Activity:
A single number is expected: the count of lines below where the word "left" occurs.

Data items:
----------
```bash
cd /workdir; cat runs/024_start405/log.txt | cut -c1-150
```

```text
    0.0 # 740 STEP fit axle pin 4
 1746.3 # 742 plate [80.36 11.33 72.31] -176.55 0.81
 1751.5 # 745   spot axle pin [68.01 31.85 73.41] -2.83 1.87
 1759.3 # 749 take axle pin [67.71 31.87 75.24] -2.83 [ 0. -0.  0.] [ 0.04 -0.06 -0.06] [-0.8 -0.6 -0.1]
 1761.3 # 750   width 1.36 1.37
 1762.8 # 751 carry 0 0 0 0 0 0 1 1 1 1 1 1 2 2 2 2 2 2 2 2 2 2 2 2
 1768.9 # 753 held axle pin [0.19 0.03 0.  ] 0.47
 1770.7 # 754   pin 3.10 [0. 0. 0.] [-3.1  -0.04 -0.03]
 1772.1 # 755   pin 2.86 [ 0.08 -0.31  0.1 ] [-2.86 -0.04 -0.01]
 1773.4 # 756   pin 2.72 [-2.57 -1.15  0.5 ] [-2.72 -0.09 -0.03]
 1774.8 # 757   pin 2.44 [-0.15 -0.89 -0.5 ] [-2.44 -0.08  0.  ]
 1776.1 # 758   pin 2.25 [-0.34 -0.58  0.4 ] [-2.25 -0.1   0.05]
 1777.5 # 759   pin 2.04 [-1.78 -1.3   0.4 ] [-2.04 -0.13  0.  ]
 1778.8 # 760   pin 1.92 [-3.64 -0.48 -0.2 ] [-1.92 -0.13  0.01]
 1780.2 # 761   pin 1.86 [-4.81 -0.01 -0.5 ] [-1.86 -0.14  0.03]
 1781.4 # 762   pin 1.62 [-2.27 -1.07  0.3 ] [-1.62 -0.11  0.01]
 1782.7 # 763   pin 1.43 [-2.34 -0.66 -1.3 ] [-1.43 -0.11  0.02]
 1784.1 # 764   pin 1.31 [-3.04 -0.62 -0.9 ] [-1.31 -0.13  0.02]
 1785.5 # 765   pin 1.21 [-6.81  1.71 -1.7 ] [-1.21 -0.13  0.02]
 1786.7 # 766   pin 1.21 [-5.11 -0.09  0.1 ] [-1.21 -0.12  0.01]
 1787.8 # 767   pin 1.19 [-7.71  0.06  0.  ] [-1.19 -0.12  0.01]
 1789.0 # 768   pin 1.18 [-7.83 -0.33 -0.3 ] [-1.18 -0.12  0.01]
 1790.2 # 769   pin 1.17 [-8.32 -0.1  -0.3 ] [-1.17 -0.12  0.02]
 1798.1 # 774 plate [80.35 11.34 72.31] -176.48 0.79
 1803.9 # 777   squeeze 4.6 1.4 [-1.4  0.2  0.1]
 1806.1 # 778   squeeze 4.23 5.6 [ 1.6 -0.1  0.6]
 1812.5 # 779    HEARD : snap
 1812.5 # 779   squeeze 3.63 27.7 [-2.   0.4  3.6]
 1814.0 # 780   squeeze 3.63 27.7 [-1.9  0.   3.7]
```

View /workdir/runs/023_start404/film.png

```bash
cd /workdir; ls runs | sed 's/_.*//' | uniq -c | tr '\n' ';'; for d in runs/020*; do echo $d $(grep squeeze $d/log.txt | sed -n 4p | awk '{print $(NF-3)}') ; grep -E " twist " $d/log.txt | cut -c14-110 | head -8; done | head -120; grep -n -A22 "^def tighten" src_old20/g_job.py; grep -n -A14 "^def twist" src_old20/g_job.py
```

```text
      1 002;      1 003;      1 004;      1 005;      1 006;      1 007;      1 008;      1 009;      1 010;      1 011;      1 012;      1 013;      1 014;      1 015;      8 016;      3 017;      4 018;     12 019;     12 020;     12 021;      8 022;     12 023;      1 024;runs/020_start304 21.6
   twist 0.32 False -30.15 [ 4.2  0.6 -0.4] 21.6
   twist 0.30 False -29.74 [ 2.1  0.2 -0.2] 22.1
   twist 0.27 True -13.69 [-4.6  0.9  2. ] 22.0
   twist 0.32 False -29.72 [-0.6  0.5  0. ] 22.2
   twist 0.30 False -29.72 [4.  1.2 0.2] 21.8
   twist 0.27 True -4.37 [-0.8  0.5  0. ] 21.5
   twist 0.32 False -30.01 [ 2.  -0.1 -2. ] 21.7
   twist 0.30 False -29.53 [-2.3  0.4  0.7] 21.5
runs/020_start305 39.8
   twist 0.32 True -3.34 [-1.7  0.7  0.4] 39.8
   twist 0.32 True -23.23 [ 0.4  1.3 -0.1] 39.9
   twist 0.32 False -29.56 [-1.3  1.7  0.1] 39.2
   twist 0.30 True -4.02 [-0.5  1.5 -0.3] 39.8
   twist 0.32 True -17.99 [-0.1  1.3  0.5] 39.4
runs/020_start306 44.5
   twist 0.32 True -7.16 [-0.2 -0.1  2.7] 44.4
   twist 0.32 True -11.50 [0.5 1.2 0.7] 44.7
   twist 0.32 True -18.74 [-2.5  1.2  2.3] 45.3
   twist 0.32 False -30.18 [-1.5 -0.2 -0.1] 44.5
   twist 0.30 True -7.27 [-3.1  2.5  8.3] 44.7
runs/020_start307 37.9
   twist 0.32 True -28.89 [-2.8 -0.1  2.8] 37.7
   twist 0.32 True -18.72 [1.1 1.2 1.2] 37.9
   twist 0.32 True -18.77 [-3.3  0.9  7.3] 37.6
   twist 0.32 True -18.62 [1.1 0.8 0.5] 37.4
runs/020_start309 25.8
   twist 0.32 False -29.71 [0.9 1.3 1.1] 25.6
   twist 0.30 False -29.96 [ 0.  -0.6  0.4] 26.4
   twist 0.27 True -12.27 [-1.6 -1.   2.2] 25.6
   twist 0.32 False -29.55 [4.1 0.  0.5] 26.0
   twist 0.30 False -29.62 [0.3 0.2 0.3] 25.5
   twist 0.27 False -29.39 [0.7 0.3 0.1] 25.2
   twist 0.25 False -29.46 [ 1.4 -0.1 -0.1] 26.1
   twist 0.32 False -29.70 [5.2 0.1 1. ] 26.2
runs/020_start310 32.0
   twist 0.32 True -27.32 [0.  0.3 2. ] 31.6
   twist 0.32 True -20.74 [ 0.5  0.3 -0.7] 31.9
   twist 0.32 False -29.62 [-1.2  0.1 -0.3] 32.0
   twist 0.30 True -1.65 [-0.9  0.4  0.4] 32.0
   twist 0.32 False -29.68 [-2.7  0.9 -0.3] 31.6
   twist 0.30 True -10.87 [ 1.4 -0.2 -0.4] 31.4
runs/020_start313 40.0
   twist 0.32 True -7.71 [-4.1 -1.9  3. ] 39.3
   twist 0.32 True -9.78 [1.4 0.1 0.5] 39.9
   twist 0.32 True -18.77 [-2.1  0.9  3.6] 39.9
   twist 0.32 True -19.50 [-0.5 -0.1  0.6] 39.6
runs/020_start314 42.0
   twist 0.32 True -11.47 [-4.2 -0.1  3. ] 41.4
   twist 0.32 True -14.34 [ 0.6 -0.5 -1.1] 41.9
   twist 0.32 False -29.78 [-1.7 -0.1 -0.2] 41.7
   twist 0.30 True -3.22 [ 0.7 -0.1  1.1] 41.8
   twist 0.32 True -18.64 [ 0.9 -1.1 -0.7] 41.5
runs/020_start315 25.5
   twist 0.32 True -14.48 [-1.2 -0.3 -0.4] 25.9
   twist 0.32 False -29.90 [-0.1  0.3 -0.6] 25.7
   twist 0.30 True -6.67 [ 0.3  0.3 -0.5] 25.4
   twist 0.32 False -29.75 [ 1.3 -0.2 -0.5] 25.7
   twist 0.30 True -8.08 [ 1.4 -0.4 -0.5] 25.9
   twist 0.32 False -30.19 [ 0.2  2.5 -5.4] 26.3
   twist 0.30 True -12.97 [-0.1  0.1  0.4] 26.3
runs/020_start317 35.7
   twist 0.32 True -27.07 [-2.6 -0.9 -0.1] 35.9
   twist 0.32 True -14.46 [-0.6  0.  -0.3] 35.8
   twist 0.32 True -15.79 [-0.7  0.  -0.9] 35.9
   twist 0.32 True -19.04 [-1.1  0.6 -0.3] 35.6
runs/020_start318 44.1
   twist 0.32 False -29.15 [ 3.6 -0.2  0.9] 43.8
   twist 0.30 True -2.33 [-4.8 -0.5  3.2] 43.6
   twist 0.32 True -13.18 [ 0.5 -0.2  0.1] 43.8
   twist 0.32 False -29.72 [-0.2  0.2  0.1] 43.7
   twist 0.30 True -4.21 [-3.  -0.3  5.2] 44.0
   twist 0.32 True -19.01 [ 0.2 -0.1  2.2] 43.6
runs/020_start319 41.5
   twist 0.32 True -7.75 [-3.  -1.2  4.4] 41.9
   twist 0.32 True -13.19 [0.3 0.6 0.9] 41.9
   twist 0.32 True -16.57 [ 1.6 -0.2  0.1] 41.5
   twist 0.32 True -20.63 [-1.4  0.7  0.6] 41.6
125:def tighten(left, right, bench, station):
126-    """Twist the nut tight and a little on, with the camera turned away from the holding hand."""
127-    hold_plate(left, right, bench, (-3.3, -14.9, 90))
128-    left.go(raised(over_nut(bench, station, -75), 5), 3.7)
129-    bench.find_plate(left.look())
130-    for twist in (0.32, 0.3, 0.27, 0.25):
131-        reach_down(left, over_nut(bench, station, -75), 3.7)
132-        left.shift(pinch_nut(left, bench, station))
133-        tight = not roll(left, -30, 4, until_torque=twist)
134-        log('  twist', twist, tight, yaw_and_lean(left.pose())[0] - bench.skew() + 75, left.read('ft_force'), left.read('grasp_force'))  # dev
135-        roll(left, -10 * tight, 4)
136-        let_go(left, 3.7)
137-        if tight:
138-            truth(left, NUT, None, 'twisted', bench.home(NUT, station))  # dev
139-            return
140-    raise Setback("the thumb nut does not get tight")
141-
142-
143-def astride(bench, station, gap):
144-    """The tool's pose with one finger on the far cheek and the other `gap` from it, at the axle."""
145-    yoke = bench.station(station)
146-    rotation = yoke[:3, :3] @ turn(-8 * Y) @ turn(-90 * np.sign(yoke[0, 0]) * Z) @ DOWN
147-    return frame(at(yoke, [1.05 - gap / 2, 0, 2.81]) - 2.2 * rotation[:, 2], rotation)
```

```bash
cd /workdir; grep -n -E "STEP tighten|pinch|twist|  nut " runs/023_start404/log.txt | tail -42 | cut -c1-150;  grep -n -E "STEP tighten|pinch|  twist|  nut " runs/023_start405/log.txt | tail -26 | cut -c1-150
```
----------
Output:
11